Other visual signs of nail psoriasis include:
- nail separating from the nail bed and turning yellow
- yellowish red discoloration in the nail, which may be sore to the touch
- ridges and lines in the nails
- psoriasis scales under the nail
Erythrodermic psoriasis causes widespread redness throughout the body. Pustules are red, crusty, and inflamed, and sometimes occurs alongside Von Zumbusch pustular psoriasis. The borders of the lesions are not well defined, and can be intensely painful.
Rather than flaking off in scales, as in plaque psoriasis, the plaques of erythrodermic psoriasis tend to come off in sheets.
This form of psoriasis can alter body chemistry, causing dehydration and protein loss. Symptoms may include:
- increasing heart rate
- sudden changes in body temperature
Erythrodermic psoriasis can become life-threatening, so necessitates prompt treatment.
Other symptoms of psoriasis
Skin lesions are only the outside manifestation of psoriasis. Because psoriasis occurs when the body attacks healthy cells, people with psoriasis may experience other symptoms. These include infection of psoriasis lesions.
About 30 percent of people with psoriasis develop psoriatic arthritis. Psoriatic arthritis causes inflammation in the joints. Joints may be painful, weak, and swollen. Psoriatic arthritis can also cause fatigue. Left untreated, this form of arthritis can cause permanent joint damage.
Proper treatment for psoriasis depends on the severity of the symptoms.
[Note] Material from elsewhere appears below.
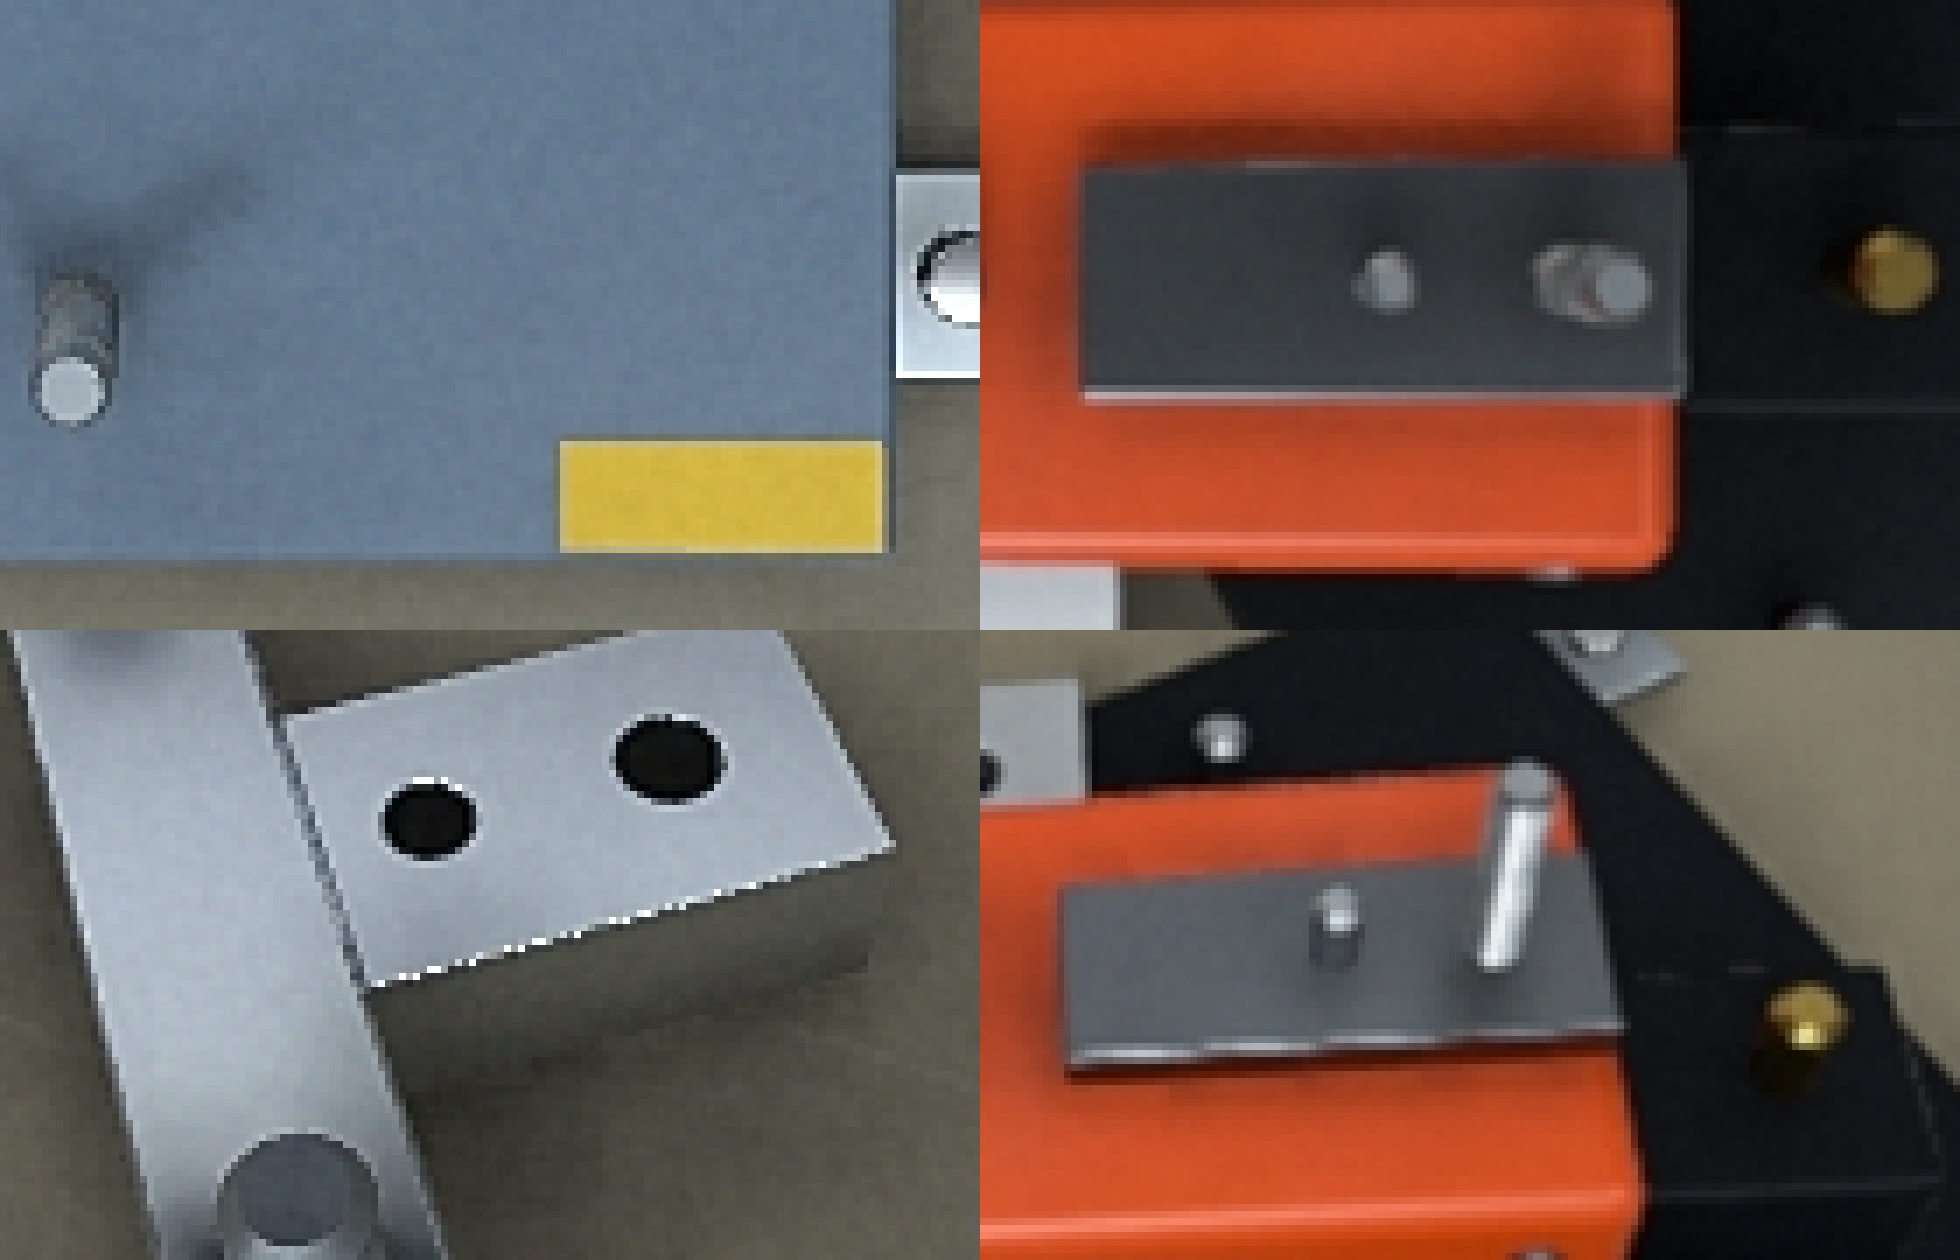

Doctors generally start with treatments that are well tolerated by a person, adjusting the treatment regimen based on how well symptoms respond.
Topical creams are applied directly to the skin and can reduce the symptoms of psoriasis.
Treatments can include:
- Phototherapy: Regular exposure to ultraviolet (UV) light.
- Systemic drugs: These drugs may be taken orally or via injection, and include drugs such as methotrexate and cyclosporine.
- Biologics: These protein-based drugs are given via intravenous (IV) infusion.
- New oral treatments: A number of new oral treatments feature "small molecules" that target immune cells and are effectively absorbed by mouth.
- Lifestyle changes: Avoiding known triggers, and promptly treating triggers such as strep throat, can reduce the frequency and severity of outbreaks.
- Topicals: Topical remedies such as corticosteroids often reduce symptoms, and some are available over the counter.
- Complementary and alternative remedies: Some people with psoriasis find that alternative remedies, including special diets, acupuncture, and homeopathy, reduce symptoms.
When to see a doctor
Psoriasis is highly treatable, but a proper diagnosis is necessary for treatment.
People should see a doctor for psoriasis if:
- the rash is accompanied by other symptoms, especially fever, weakness, chills, or intense pain
- the lesions appear to be infected, and have pus oozing from them
- red lines are coming out of the lesions, as this can indicate a rapidly spreading infection
- signs of erythrodermic psoriasis are present
- a child shows signs of Von Zumbusch psoriasis
- psoriasis treatment is not working, or is causing serious side effects
- it is the first outbreak a person has experienced
People should also consult a doctor if their psoriasis does not follow its usual pattern. For example, a person whose psoriasis outbreak usually lasts for a week should see a doctor if the lesions last for longer than 2 weeks.